Masum Billah, Dhaka
The International Monetary Fund (IMF) has reaffirmed its commitment to Bangladesh following a dramatic turn of events that saw Prime Minister Sheikh Hasina ousted from office by widespread protests. The IMF’s support comes as the nation faces unprecedented political and economic uncertainty.
Political Upheaval
On Tuesday, Bangladesh's President dissolved parliament, setting the stage for new elections. This move followed the resignation and subsequent departure of Prime Minister Sheikh Hasina on August 5, amid student-led protests that have tragically resulted in hundreds of casualties.
The IMF, which approved a substantial $4.7 billion loan program for Bangladesh in January 2023, expressed deep concern over the violence and loss of life. In a statement, an IMF spokesperson emphasized, "We remain fully committed to Bangladesh and its people and support efforts to ensure economic stability and deliver inclusive growth."
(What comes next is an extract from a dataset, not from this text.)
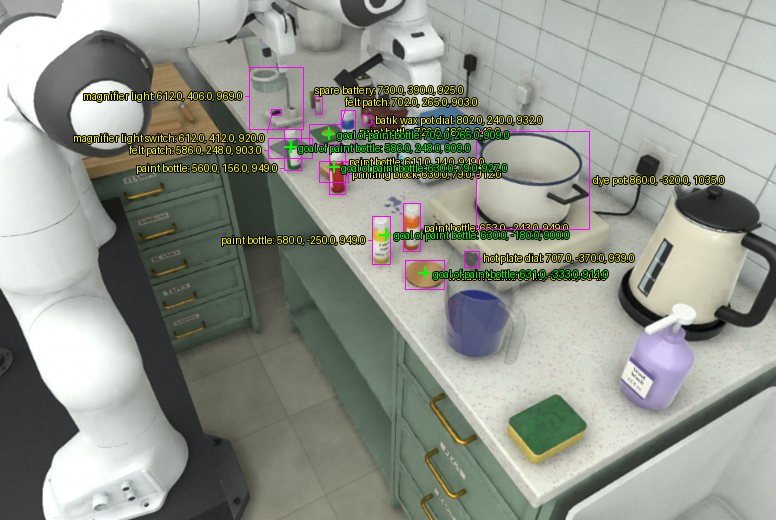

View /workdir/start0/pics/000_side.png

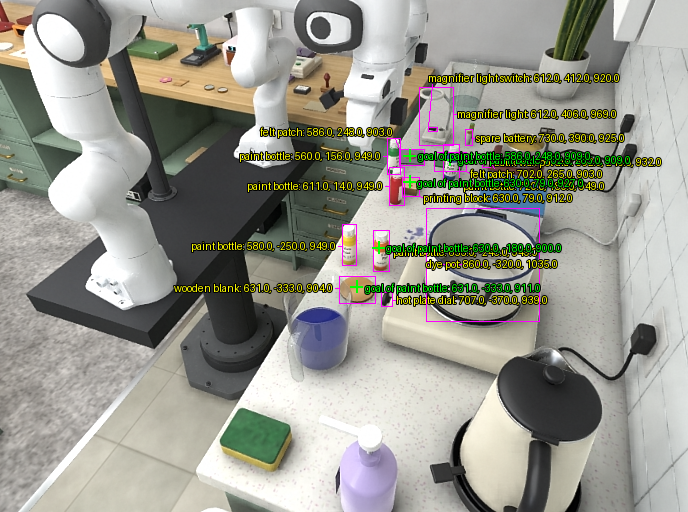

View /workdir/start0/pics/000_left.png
Multilateral Support Crucial
Multilateral institutions play a vital role in Bangladesh’s economy. According to emerging market analysts Tellimer, long-term loans from organizations like the IMF, World Bank, and the Asia Development Bank constitute about 25% of Bangladesh’s GDP. The World Bank, which had commitments totaling $2.85 billion for the fiscal year ending June 30, is currently assessing the impact of recent events but has also reaffirmed its commitment to Bangladesh’s development.
Despite political turmoil, Bangladesh's external debt remains manageable, with short-term external debt constituting only 5% of GDP. However, the economy has been struggling with high inflation, a shrinking reserve of foreign currency, and high youth unemployment.
Risks and Credit Ratings
The recent political upheaval has not gone unnoticed by credit rating agencies. S&P Global Ratings downgraded Bangladesh’s long-term sovereign credit rating to B+ on July 30, citing increased risks to economic growth, fiscal performance, and external stability. The agency’s bulletin today notes that while current credit metrics are under strain, they may remain stable if the political situation stabilizes and a new government is formed.
S&P highlighted that prolonged political instability could further dampen economic growth, reduce government revenues, and impact export levels. This could, in turn, weaken foreign exchange reserves and affect the central bank’s ability to stabilize the currency. Remittances from abroad and a smooth flow of financial transactions will be critical to mitigating these risks.
Looking Ahead
As Bangladesh navigates through this period of uncertainty, multilateral lenders, including the IMF and World Bank, will be closely monitoring the country’s political and economic developments. The international community’s support will be crucial in helping Bangladesh stabilize its economy and continue its path towards sustainable development.